Christians should obey Jesus; we should learn to obey all that He commanded. The Spirit who indwells us is holy, and we are to be holy even as He is holy. But we are still completely dependent on Him to produce any good and holy works through us. He must work and will in us (Philippians 2:13). So if you are getting ready for Easter with spiritual pride in your virtues being better than your brother’s virtues, then you might as well put a polluted garment as the centerpiece on your Easter table (Isaiah 64:6).

Give up your sin, including your self-righteous sin, in order to #mega.

Make Easter Great Again

This probably should be a sermon not an exhortation, though I am at least going to roll it into another mini series with the theme: Make Easter Great Again.

We are gathered together to worship as Christians so I’m going to assume that you love Easter, as in, you boast in the resurrection of Christ from the dead. Why, though, does Christmas/the Incarnation tend to get all the good promotion?
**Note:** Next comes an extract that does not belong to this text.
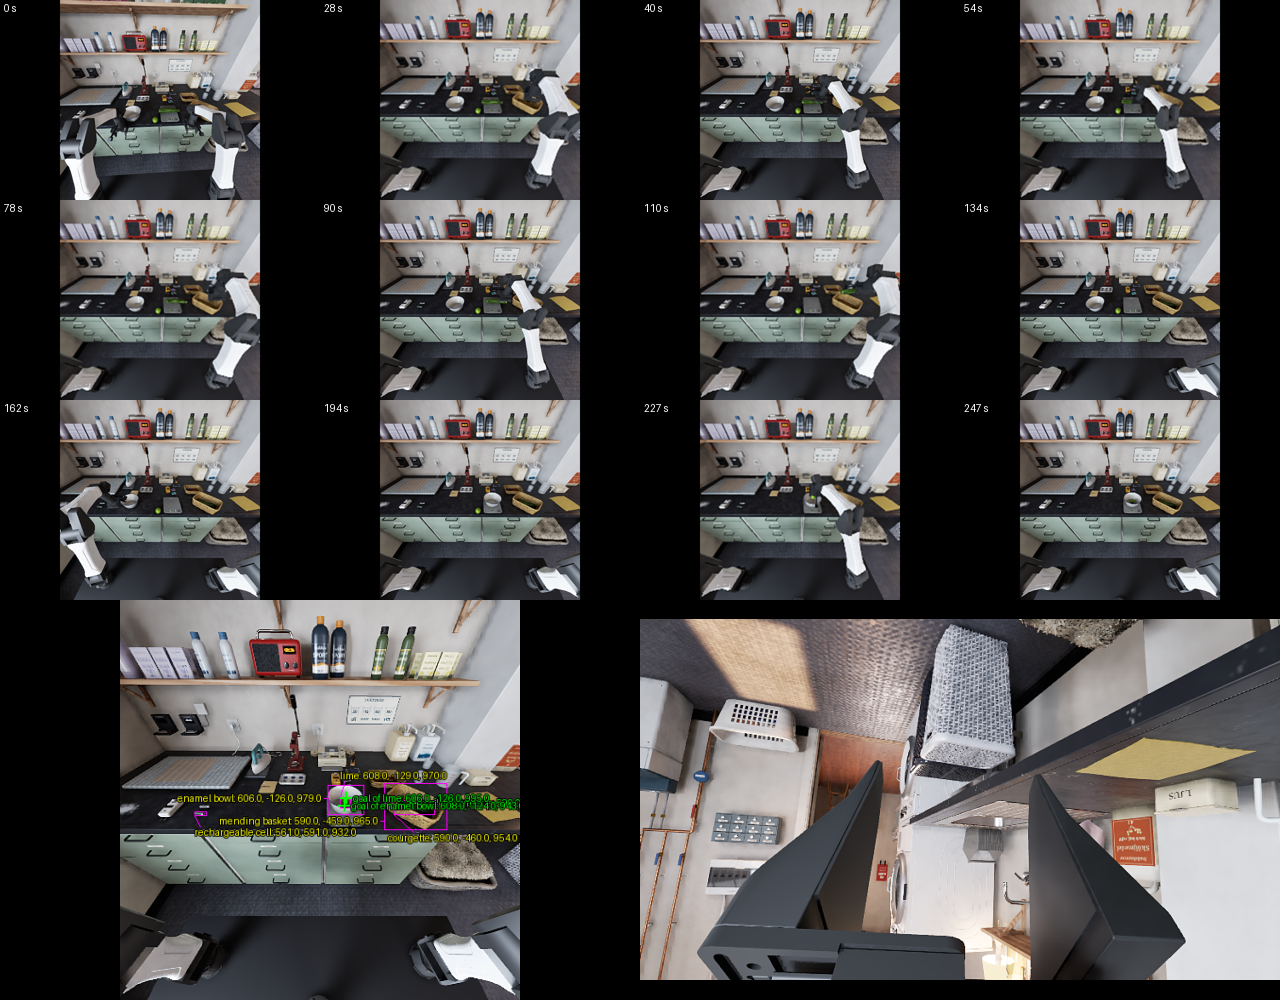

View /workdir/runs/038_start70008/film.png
Even the colors are better, deeper, less pastel-y. As my wife and I recently lamented, how are you supposed to find manly Easter things for your boys?

Many of us have been lengthening our Christmas anticipation for the whole month of December, talking about advent and building anticipation for the big day.

When it comes to preparing for Easter, some parts of the church talk about Lent, a forty-plus day period of fasting, abstinence, self-examination, and feeling bad about your sin in order to remember Christ’s fasting in the wilderness along with His sacrifice. Without saying that Christians shouldn’t ever fast or give things up for sake of Christ, is that really how to make Easter great in our hearts?

Typical Lenten attitude is not even consistent with what the death and resurrection of Christ do for believers. Paul told the Colossians, “if with Christ you died to the elemental spirits of the world,” then don’t commit yourself to “asceticism and severity to the body” that are “of no value in stopping the indulgence of the flesh” (Colossians 2:20-23).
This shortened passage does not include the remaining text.